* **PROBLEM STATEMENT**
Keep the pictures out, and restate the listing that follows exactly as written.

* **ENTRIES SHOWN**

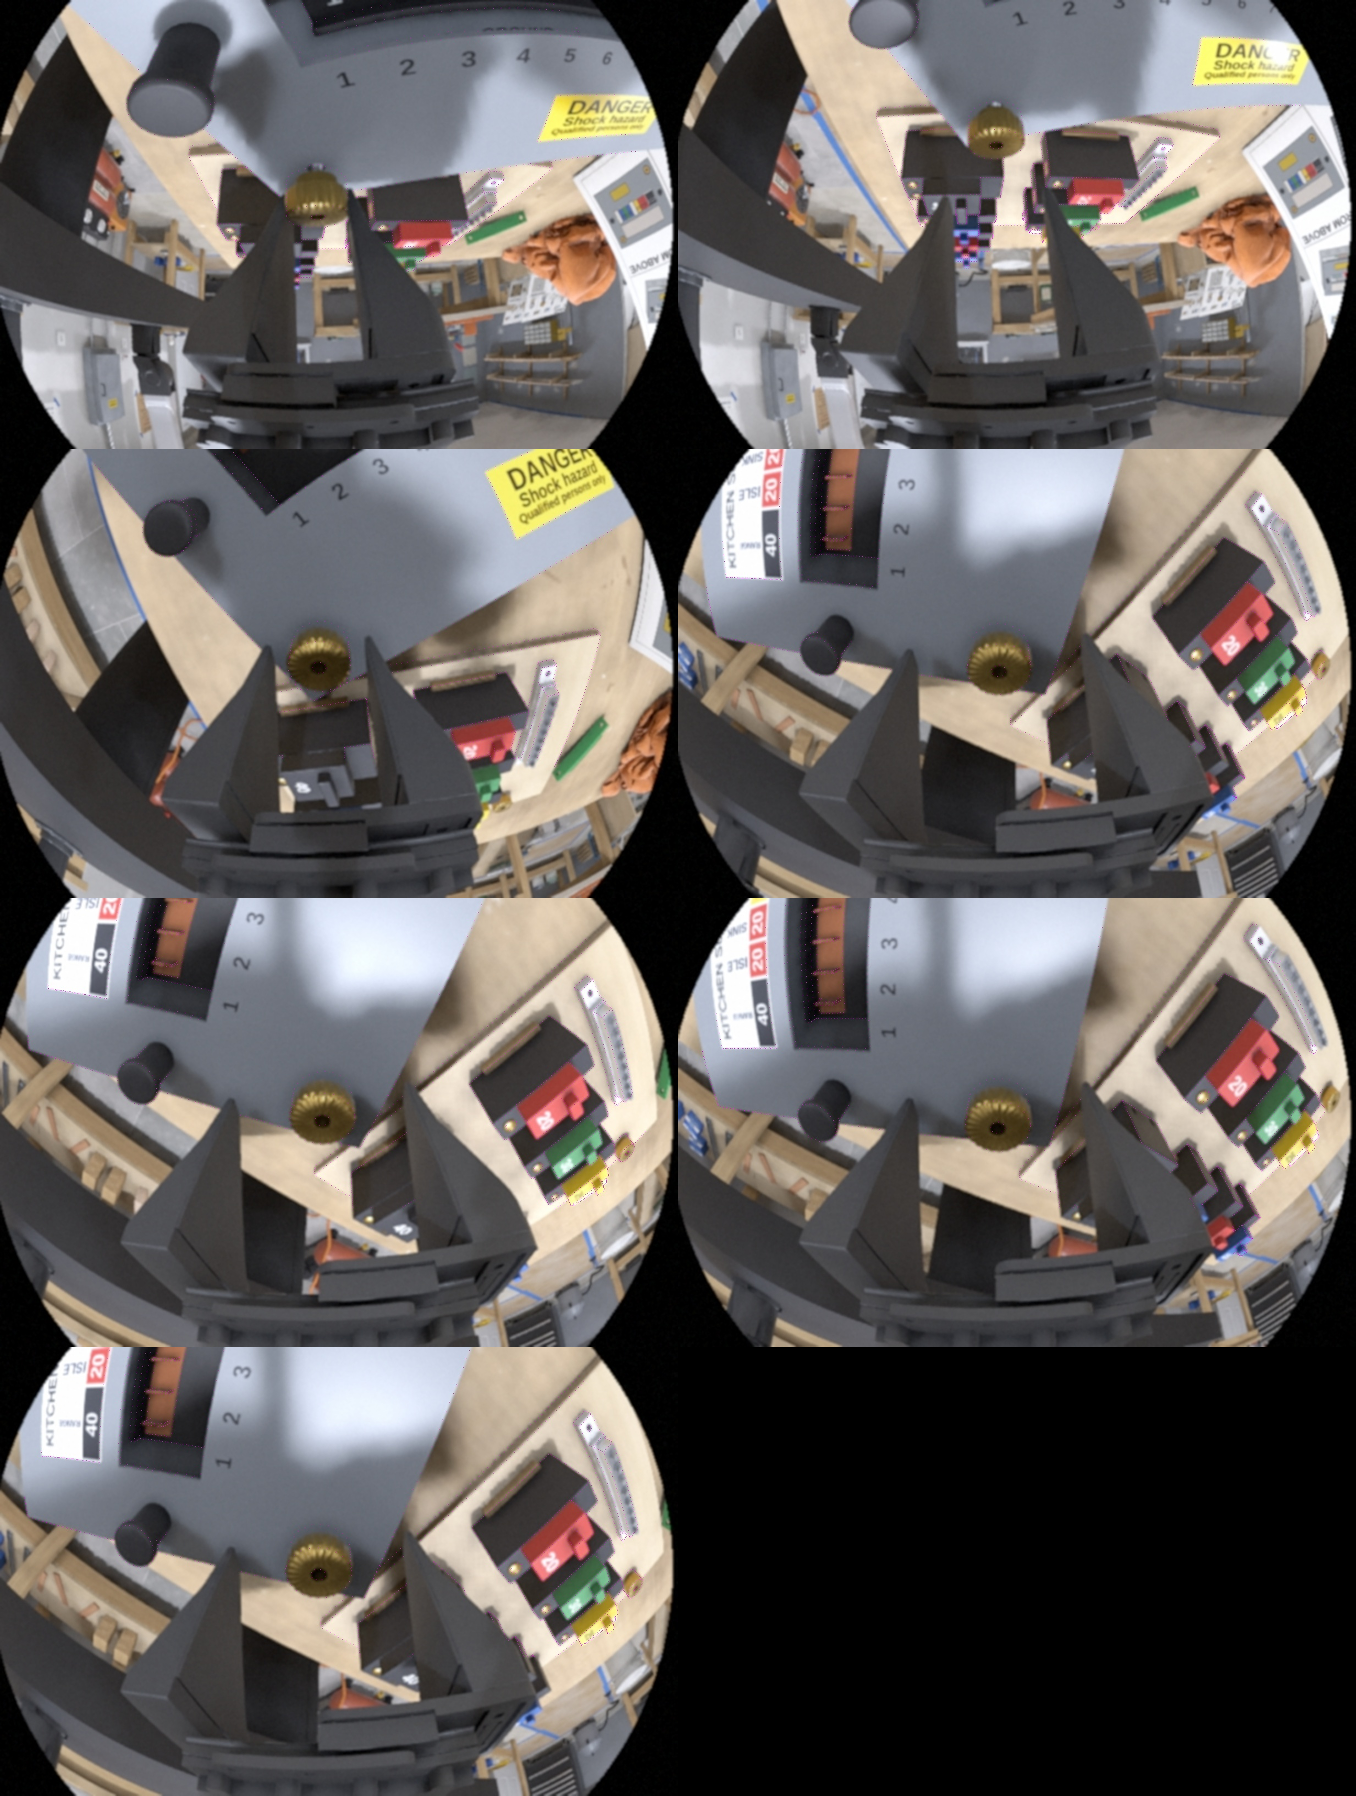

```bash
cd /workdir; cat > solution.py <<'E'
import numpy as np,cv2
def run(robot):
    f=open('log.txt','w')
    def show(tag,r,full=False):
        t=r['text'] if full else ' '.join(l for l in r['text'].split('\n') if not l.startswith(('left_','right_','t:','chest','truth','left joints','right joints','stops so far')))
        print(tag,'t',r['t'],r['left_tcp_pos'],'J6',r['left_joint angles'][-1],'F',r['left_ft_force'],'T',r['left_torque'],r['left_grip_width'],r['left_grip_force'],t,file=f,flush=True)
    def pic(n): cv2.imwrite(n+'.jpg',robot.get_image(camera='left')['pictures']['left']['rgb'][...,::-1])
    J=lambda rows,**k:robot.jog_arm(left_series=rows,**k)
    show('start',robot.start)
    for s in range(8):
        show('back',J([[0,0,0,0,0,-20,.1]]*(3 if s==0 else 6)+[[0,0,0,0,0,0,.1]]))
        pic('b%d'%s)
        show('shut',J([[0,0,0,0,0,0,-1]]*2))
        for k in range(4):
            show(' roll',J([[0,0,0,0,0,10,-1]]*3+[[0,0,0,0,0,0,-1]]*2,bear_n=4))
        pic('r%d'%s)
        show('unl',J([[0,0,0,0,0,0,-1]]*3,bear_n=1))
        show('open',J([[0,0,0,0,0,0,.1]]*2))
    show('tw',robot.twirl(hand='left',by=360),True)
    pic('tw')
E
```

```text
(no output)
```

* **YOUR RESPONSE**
```bash
cd /workdir; cat > solution.py <<'E'
import numpy as np,cv2
def run(robot):
    f=open('log.txt','w')
    def show(tag,r,full=False):
        t=r['text'] if full else ' '.join(l for l in r['text'].split('\n') if not l.startswith(('left_','right_','t:','chest','truth','left joints','right joints','stops so far')))
        print(tag,'t',r['t'],r['left_tcp_pos'],'J6',r['left_joint angles'][-1],'F',r['left_ft_force'],'T',r['left_torque'],r['left_grip_width'],r['left_grip_force'],t,file=f,flush=True)
    def pic(n): cv2.imwrite(n+'.jpg',robot.get_image(camera='left')['pictures']['left']['rgb'][...,::-1])
    J=lambda rows,**k:robot.jog_arm(left_series=rows,**k)
    show('start',robot.start)
    for s in range(8):
        show('back',J([[0,0,0,0,0,-20,.1]]*(3 if s==0 else 6)+[[0,0,0,0,0,0,.1]]))
        pic('b%d'%s)
        show('shut',J([[0,0,0,0,0,0,-1]]*2))
        for k in range(4):
            show(' roll',J([[0,0,0,0,0,10,-1]]*3+[[0,0,0,0,0,0,-1]]*2,bear_n=4))
        pic('r%d'%s)
        show('unl',J([[0,0,0,0,0,0,-1]]*3,bear_n=1))
        show('open',J([[0,0,0,0,0,0,.1]]*2))
    show('tw',robot.twirl(hand='left',by=360),True)
    pic('tw')
E
```

```text
(no output)
```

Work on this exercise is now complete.